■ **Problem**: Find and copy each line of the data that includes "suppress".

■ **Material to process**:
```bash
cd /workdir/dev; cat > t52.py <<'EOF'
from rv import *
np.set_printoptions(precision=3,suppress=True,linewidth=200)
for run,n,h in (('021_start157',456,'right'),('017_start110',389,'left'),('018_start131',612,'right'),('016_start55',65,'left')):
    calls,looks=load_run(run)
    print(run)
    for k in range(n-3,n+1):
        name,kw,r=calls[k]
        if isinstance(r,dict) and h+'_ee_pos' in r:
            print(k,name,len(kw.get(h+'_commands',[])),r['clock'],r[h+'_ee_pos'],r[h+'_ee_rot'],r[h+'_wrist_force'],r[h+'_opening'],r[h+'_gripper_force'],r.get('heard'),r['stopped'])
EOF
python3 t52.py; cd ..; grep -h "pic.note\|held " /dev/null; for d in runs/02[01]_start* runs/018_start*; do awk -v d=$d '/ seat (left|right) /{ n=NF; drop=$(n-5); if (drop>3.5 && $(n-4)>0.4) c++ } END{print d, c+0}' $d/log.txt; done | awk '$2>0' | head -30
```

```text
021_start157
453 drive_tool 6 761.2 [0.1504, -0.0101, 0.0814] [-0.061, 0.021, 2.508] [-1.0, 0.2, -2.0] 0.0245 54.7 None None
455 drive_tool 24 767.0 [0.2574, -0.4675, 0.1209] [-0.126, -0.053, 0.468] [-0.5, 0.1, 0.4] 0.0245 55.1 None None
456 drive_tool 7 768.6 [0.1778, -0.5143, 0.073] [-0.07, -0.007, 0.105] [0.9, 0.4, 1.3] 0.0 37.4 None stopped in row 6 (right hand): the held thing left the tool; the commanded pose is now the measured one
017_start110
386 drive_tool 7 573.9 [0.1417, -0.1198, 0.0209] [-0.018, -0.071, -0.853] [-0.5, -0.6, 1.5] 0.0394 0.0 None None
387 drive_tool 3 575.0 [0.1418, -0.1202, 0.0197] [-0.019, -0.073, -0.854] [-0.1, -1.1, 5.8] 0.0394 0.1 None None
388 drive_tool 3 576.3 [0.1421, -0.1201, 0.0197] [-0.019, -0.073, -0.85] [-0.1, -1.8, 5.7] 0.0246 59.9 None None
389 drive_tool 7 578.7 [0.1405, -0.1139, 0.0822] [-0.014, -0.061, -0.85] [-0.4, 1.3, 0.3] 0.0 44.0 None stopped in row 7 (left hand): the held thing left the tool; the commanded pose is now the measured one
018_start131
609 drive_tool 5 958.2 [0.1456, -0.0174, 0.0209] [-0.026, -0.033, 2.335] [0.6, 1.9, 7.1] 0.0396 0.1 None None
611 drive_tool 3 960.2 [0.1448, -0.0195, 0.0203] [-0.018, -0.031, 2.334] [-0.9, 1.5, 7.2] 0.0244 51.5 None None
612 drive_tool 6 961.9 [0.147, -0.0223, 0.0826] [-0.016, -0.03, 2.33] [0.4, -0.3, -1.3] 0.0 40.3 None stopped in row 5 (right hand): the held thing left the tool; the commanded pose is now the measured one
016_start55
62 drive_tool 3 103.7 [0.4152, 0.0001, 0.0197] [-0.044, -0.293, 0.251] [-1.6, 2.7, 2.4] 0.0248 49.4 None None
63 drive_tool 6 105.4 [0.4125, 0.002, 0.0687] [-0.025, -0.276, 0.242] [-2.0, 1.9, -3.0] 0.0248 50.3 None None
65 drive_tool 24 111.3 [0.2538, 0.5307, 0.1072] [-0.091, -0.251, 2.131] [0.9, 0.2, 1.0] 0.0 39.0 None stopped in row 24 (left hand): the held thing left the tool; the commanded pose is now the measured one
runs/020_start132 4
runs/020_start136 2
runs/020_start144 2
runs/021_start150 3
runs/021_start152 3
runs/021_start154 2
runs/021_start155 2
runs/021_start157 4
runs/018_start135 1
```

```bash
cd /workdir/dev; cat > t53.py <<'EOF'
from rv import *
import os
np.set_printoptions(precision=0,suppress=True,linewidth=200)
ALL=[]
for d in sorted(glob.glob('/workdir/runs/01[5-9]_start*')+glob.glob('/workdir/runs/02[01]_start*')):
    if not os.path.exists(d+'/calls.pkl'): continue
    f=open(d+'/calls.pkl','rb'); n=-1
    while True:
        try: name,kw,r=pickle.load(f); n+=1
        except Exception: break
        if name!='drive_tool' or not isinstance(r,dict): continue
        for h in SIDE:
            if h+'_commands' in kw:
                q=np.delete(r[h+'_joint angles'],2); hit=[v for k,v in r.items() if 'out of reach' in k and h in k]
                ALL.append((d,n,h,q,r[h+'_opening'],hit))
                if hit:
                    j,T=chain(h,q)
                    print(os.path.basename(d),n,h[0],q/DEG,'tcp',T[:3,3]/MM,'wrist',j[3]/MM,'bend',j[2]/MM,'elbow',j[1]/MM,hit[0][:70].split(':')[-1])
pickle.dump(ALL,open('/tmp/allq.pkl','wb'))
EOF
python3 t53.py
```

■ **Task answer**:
np.set_printoptions(precision=3,suppress=True,linewidth=200)
np.set_printoptions(precision=0,suppress=True,linewidth=200)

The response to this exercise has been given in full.